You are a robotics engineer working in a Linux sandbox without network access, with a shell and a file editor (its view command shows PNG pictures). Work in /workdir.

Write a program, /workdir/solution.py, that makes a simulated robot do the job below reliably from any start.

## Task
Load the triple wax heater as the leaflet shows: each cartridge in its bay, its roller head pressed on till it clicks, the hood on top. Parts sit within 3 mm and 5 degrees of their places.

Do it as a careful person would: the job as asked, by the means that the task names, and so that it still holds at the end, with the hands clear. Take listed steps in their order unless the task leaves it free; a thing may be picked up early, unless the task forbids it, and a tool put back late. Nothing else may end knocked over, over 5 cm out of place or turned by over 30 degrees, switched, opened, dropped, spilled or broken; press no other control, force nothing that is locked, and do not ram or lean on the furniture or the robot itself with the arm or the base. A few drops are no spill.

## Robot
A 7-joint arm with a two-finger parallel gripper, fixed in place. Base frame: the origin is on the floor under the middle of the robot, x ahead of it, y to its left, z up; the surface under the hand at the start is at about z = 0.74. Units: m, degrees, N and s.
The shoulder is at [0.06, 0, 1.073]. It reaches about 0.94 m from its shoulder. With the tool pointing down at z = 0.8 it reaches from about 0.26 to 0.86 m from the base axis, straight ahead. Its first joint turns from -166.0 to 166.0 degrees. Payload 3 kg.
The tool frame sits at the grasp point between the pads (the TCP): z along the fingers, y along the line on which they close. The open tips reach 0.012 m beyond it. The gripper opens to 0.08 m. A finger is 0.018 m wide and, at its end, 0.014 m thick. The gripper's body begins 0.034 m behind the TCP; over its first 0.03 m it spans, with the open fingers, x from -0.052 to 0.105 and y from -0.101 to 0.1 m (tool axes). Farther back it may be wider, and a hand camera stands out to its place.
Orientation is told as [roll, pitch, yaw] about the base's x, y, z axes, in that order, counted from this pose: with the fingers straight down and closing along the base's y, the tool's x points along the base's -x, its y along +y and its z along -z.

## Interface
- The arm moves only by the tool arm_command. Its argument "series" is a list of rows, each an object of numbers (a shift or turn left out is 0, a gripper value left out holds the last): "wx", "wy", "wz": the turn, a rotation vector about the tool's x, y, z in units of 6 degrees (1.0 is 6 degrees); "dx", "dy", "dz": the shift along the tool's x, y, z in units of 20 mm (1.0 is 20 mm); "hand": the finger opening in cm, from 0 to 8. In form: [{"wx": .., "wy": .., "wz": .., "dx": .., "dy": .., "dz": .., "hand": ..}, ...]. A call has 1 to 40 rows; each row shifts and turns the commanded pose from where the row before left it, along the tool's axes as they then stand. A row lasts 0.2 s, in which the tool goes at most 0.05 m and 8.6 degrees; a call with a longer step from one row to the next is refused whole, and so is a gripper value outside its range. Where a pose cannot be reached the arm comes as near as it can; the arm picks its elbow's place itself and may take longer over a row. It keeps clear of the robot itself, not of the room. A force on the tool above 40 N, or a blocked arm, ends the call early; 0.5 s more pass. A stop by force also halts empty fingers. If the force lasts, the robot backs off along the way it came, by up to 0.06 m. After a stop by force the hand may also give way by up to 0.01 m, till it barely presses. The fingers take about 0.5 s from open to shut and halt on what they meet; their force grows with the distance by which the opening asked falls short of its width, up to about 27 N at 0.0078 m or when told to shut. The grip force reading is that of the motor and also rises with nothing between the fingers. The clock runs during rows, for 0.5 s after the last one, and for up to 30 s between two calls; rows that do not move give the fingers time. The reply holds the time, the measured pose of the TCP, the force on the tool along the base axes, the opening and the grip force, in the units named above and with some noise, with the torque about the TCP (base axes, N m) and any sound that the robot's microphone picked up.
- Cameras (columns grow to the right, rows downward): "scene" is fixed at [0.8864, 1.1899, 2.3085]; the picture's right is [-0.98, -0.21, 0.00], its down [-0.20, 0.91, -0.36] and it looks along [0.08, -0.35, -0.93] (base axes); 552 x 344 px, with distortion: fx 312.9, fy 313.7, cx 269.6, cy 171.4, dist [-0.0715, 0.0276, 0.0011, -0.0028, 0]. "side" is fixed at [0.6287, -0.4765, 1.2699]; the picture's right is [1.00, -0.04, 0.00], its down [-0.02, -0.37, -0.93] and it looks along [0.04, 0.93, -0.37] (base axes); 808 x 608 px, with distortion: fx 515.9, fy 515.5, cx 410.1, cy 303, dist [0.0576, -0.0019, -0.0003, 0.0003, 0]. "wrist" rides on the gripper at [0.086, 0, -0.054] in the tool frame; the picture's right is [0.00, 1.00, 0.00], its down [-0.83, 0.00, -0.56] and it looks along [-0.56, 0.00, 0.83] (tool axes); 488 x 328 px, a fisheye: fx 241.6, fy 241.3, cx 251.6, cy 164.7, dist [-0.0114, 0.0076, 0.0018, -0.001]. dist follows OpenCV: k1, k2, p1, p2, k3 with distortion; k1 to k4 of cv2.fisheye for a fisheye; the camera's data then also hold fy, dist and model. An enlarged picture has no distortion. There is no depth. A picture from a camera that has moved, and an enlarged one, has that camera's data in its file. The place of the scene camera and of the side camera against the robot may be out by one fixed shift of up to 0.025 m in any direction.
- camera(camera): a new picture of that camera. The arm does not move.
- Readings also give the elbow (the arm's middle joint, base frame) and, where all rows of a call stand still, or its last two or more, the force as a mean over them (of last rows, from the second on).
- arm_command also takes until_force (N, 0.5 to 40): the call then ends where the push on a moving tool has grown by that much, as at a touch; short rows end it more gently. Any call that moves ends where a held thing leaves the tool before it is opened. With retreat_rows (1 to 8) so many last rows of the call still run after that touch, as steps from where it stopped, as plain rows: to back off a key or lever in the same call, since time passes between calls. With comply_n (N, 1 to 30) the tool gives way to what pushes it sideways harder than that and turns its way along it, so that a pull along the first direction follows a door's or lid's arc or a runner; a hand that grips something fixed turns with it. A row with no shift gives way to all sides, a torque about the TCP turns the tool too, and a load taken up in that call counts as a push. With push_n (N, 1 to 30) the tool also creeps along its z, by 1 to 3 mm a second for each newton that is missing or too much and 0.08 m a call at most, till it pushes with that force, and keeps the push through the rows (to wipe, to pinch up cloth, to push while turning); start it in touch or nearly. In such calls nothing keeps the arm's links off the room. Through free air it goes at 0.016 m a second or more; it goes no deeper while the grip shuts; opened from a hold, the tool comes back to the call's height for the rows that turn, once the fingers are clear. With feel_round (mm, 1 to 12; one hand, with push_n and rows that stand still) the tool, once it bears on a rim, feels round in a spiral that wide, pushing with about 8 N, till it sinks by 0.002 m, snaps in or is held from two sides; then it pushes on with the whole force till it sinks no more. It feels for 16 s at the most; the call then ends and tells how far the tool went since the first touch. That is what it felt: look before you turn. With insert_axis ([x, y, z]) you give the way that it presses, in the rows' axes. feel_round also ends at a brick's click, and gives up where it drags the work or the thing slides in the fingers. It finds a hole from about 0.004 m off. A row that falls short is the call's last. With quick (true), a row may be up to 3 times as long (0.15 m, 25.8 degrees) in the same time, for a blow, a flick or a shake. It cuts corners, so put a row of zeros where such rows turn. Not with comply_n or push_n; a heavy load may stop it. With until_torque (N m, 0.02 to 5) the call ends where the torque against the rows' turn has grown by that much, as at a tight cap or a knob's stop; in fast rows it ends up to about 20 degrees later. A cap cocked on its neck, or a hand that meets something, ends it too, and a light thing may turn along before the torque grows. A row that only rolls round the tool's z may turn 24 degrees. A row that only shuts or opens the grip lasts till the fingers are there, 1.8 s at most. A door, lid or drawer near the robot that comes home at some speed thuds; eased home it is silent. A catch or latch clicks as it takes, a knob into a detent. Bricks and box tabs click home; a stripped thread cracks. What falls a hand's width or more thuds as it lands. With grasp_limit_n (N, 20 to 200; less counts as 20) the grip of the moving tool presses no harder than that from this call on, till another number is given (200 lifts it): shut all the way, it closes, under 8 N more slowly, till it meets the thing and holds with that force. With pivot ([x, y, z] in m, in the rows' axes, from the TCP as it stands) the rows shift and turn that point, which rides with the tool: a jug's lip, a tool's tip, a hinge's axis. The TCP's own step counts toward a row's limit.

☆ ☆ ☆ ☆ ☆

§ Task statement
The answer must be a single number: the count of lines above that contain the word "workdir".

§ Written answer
2